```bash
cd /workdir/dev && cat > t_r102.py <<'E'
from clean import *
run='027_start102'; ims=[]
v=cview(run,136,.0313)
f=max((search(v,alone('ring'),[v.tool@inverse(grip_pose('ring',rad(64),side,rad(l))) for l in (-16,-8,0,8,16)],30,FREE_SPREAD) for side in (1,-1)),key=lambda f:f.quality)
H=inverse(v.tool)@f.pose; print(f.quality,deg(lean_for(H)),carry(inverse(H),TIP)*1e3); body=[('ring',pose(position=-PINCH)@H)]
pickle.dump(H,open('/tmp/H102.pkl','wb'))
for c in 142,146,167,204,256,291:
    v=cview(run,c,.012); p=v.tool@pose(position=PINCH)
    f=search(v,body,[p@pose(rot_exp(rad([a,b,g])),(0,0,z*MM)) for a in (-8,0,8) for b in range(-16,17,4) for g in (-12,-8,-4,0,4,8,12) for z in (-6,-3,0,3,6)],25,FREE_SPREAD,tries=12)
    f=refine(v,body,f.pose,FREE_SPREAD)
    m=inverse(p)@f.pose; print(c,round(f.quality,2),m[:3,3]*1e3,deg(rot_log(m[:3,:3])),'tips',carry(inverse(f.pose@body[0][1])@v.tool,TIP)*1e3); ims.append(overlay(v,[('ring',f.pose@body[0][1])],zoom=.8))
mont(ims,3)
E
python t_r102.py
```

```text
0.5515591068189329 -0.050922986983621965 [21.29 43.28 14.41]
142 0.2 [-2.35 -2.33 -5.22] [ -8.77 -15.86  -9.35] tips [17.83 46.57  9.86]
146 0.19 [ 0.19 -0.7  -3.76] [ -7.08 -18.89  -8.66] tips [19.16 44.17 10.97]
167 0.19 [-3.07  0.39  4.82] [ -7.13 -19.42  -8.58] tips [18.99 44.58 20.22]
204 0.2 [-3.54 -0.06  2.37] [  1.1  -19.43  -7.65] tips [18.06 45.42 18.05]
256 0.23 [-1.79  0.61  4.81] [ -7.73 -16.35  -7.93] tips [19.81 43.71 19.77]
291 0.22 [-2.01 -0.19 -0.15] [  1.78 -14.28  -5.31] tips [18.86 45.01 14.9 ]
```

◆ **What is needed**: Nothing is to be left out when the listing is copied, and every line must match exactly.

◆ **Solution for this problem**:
```bash
cd /workdir/dev && cat > t_r102.py <<'E'
from clean import *
run='027_start102'; ims=[]
v=cview(run,136,.0313)
f=max((search(v,alone('ring'),[v.tool@inverse(grip_pose('ring',rad(64),side,rad(l))) for l in (-16,-8,0,8,16)],30,FREE_SPREAD) for side in (1,-1)),key=lambda f:f.quality)
H=inverse(v.tool)@f.pose; print(f.quality,deg(lean_for(H)),carry(inverse(H),TIP)*1e3); body=[('ring',pose(position=-PINCH)@H)]
pickle.dump(H,open('/tmp/H102.pkl','wb'))
for c in 142,146,167,204,256,291:
    v=cview(run,c,.012); p=v.tool@pose(position=PINCH)
    f=search(v,body,[p@pose(rot_exp(rad([a,b,g])),(0,0,z*MM)) for a in (-8,0,8) for b in range(-16,17,4) for g in (-12,-8,-4,0,4,8,12) for z in (-6,-3,0,3,6)],25,FREE_SPREAD,tries=12)
    f=refine(v,body,f.pose,FREE_SPREAD)
    m=inverse(p)@f.pose; print(c,round(f.quality,2),m[:3,3]*1e3,deg(rot_log(m[:3,:3])),'tips',carry(inverse(f.pose@body[0][1])@v.tool,TIP)*1e3); ims.append(overlay(v,[('ring',f.pose@body[0][1])],zoom=.8))
mont(ims,3)
E
python t_r102.py
```

```text
0.5515591068189329 -0.050922986983621965 [21.29 43.28 14.41]
142 0.2 [-2.35 -2.33 -5.22] [ -8.77 -15.86  -9.35] tips [17.83 46.57  9.86]
146 0.19 [ 0.19 -0.7  -3.76] [ -7.08 -18.89  -8.66] tips [19.16 44.17 10.97]
167 0.19 [-3.07  0.39  4.82] [ -7.13 -19.42  -8.58] tips [18.99 44.58 20.22]
204 0.2 [-3.54 -0.06  2.37] [  1.1  -19.43  -7.65] tips [18.06 45.42 18.05]
256 0.23 [-1.79  0.61  4.81] [ -7.73 -16.35  -7.93] tips [19.81 43.71 19.77]
291 0.22 [-2.01 -0.19 -0.15] [  1.78 -14.28  -5.31] tips [18.86 45.01 14.9 ]
```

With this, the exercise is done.